Why millennials go to work, who they look up to and why they need to be understood

Managing millennials is tough business. Organisations need to rethink how to attract and engage their millennial workforce who care less about traditional leadership models, and more about how to find purpose at work, according to Deloitte's latest survey.

Millennials have more social conscience than earlier thought: they feel the world’s businesses care more about their own agenda than improving society, according to Deloitte’s fourth annual Millennial Survey just released.

Millennials are also mostly ambitious, with 53% of those surveyed aspiring to leadership and top senior management roles. They also want their skills to be utilised as only 28% of those surveyed say their skills are fully used by the companies they work for.

The survey done by Deloitte covers 7,800 of tomorrow leaders, from 29 countries, on tops on effective leadership and how business operates and impacts society.

The Deloitte survey’s findings show, among others, that:

  • Millennials want to work for organisations with purpose. For 6 in 10 millennials, a “sense of purpose,” is part of the reason they chose to work for their current employers.
  • Among millennials who are relatively high users of social networking tools (the “super-connected millennials”), there appears to be even greater focus on business purpose; 77% of this group report their company’s purpose was part of the reason they chose to work there, compared to just 46%  of those who are the “least connected.”
  • Technology, media, and telecommunications (TMT) are most attractive employers for millenials.  TMT ranked as the most desirable sector and the one to provide the most valuable skills to millennials.
  • Google and Apple figure highly on the top of millenials’ list of businesses that they see as leaders.
  • Millennials view characteristics of leadership differently.
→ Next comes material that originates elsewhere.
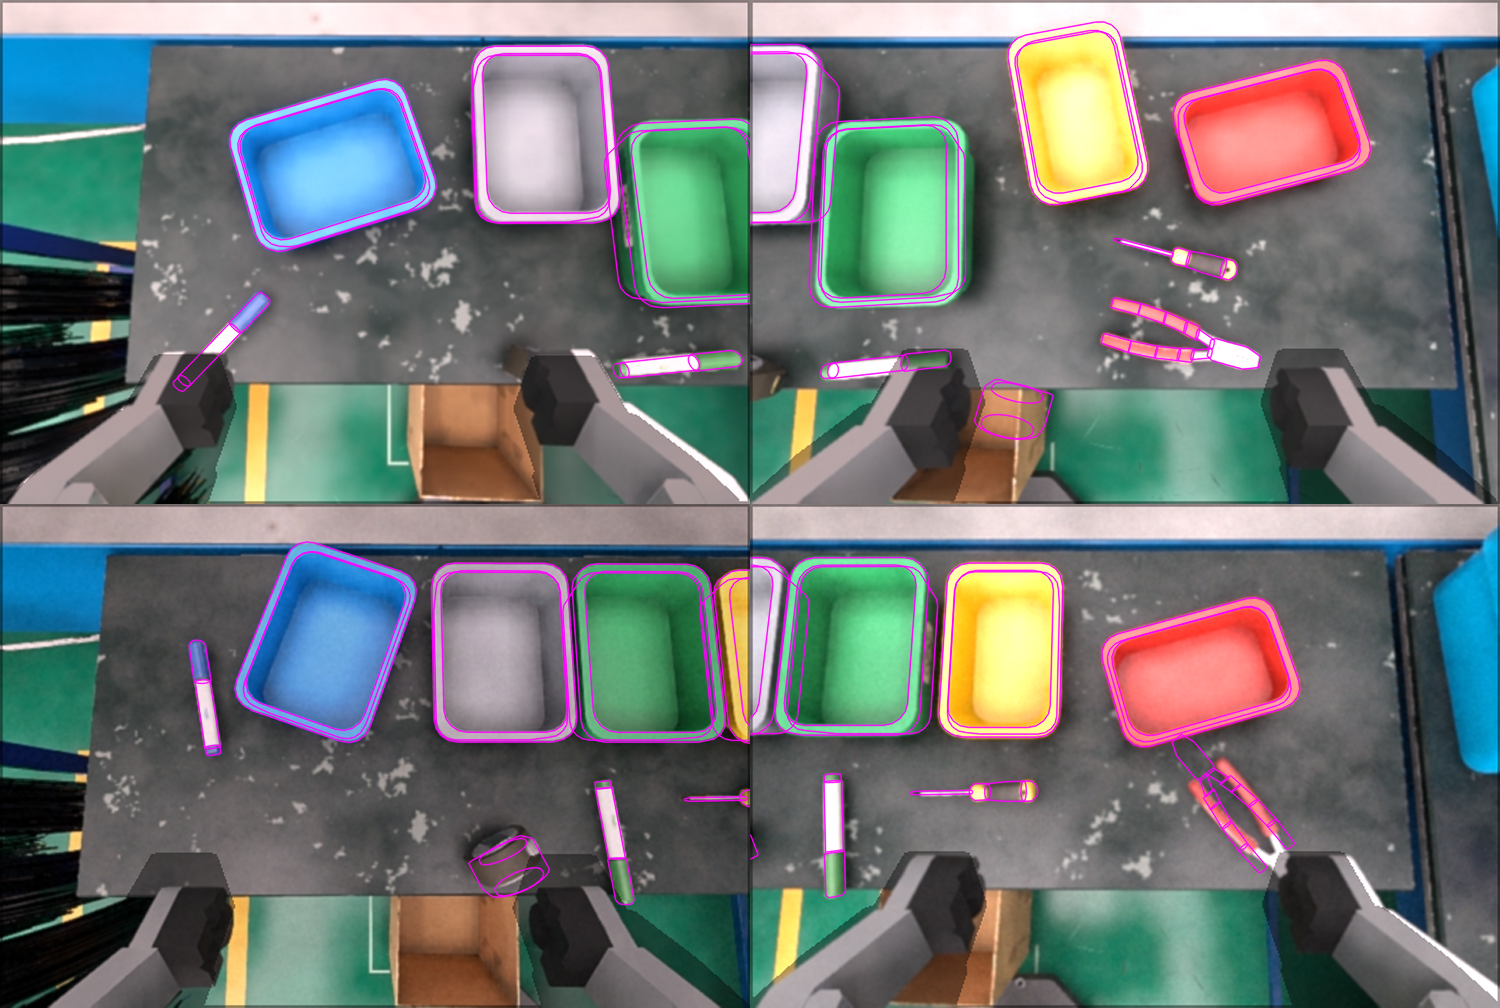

Millennials place less value on visible (19%), well-networked (17%), and technically-skilled (17%) leaders. Instead, they define true leaders as strategic thinkers (39%), inspirational (37%), personable (34%) and visionary (31%).

According to Hamish Wilson, Deloitte partner and human capital leader: “The message is clear: when looking at their career goals, today’s millennials are just as interested in how a business develops its people and how it contributes to society as they are in its products and profits.

“These findings should be viewed as a wake-up call to the business community, particularly in developed markets like New Zealand, that they need to change the way they engage millennial talent or risk being left behind.”

​The survey from Deloitte mirrors surveys conducted by other organisation on what engages and inspires millenials, or how the workplace views millennials (described as those raised from the day they were born with the internet).

There continues to be a mismatch between how the older generation view millennials and how millennials view themselves, reflected in an earlier piece of work done by Bentley University research which found that millennials pay little heed to the notion that work ethic is important – only 7% of high school students and 9% of college students deemed work ethic as important while 23% of decision makers and 18% of corporate recruiters say work ethic is important.

Other findings from Bentley University’s research include:

  • almost 9 in 10 millennials (89%) say they have a strong work ethic. But only 74% of non-millennials believe they have as good a work ethic as that of older generations.
  • 55% of millennials say they’re willing to “pay their dues.” But 70% of non-millennials say that millennials aren’t as willing as they should be.
  • About two-thirds of employers (63% percent of business decision makers and 68% of recruiters) say their organisations struggle to manage millennials.
  • A significant portion businessmen (55% of business decision makers and 62% of recruiters) say that retaining millennials is a challenge.
  • 66% of millennials feel misunderstood by their elders.

But according to Huffington Post, there are reasons to stop calling millennials 'selfish'. About 73% of millennials volunteered in 2013. Despite unemployment hardships, 87% of millennials donated money to a charity in 2013, the majority of whom donated gifts larger than US$100.

Millennials and why they are different

Another Bentley University survey also points to the better side of millennials, noting that 88% of them say their priority is to work for companies that are socially responsible, and ethical, making the world a better place.

And for a lighthearted perspective, Forbes contributor Rob Asghar paints a picture of what it would be like if some of our superheroes, namely Batman and Superman, were millennials.

What if Batman was a millennial?

He wrote: “The Bat-signal would regularly go undetected by its intended recipient, lost within a flood of social media streams. Superman would avoid the DTR (define-the-relationship) talk with Wonder Woman, flee to grad school to wait out the soft economy and ponder his true purpose, and rack up serious student debt.

“The embattled mayor of Gotham would feel torn between his productivity goals and his heroes’ demands for foosball tables, free organic food and “fight-from-home” options. The heroes would complain about how they ever hear from any interesting arch-villains, while arch-villains would complain that their voicemails never get answered.”